16. The connection method according to claim 4, in which the compensating element of the attachment arrangement has a cylindrical shaft with the interior tube on which the outer thread is provided adjacent to the second end of the compensating element on the radial outer side, and in which the interior tube is realized as a blind hole or as a through connection tube through the cylindrical shaft.

17. The connection method according to claim 16, in which the base element of the attachment arrangement includes a threaded sleeve with an inside thread which is designed to fit the outer thread of the compensating element.

18. The connection method according to claim 17, in which the base element of the attachment arrangement is T-shaped in design and has a plate-shaped support flange which extends radially on the end side from the threaded sleeve and forms the bearing face facing away from the compensating element.

19. The connection method according to claim 4, in which the compensating element of the attachment arrangement is T-shaped in design and has a radially extending support collar on the first axial end, which forms a bearing face facing away from the base element.

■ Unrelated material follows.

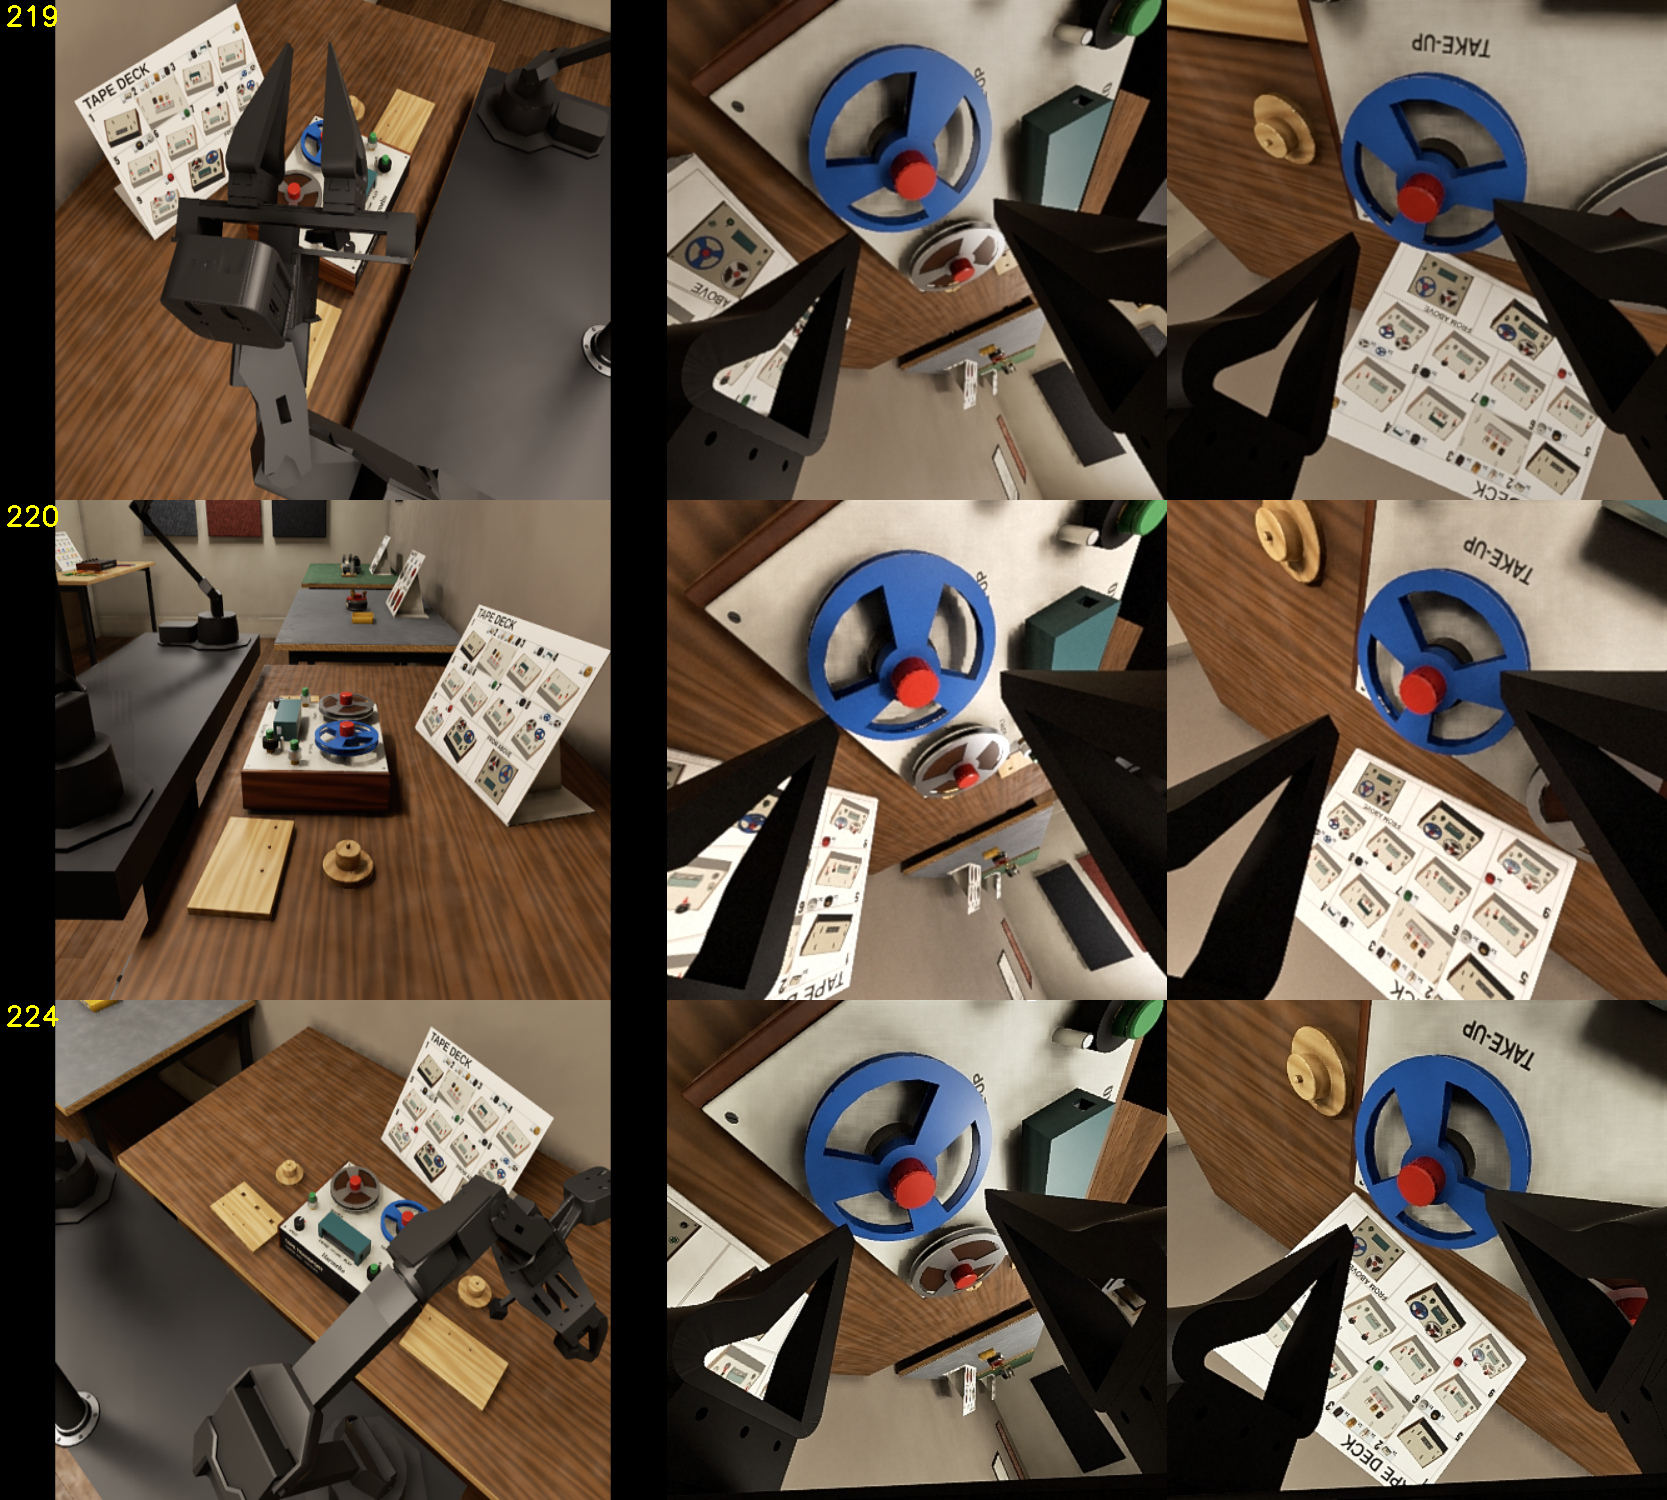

20. The connection method according to claim 4, wherein the attachment arrangement comprises an unset blind rivet with a rivet mandrel.

Description

5. BRIEF DESCRIPTION OF THE DRAWINGS

[0054] The embodiments of the present disclosure are explained in greater detail with reference to the accompanying drawings. Showing:

[0055] FIG. 1 an embodiment of the connection between a first component and a second component having an attachment arrangement with tolerance compensation arranged between them,

[0056] FIG. 2 an embodiment of the connection between the first component and the second component with the attachment arrangement before the blind rivet for fixating the two components via the attachment arrangement has been placed and fixated,

[0057] FIG. 3 an embodiment of the compensating sleeve,

[0058] FIG. 4 a further embodiment of the compensating sleeve,

[0059] FIG. 5 an embodiment of the blind rivet,

[0060] FIG. 6 a further embodiment of the blind rivet,

[0061] FIG. 7 a further embodiment of the blind rivet,

[0062] FIG. 8 a further embodiment of the blind rivet,

[0063] FIG. 9 a flow diagram of the embodiment of the connection method,

[0064] FIG. 10 an embodiment of the attachment arrangement consisting of a sleeve-like compensating element in combination with a base element in the form of a threaded bolt with a head,

[0065] FIG. 11 a further embodiment of the attachment arrangement consisting of a sleeve-like compensating element in combination with a sleeve-like base element, which is screwed onto an outer thread of the compensating element, and

[0066] FIG. 12 a flow diagram of an embodiment of the connection method for the attachment arrangement according to FIGS. 10 and 11.

6. DETAILED DESCRIPTION

[0067] FIG. 1 shows a first component A and a second component B, which are securely connected to one another with an attachment arrangement with tolerance compensation between the components A, B. Tolerance compensation is understood to be the supportive spanning of a distance T between the two components A, B arranged opposite one another. During the production of the connection between the components A and B, the compensation of tolerance does not occur automatically. Instead, a bridging of the distance T between the components A, B is set selectively by means of a compensating sleeve 10 and afterward the connection is fixated.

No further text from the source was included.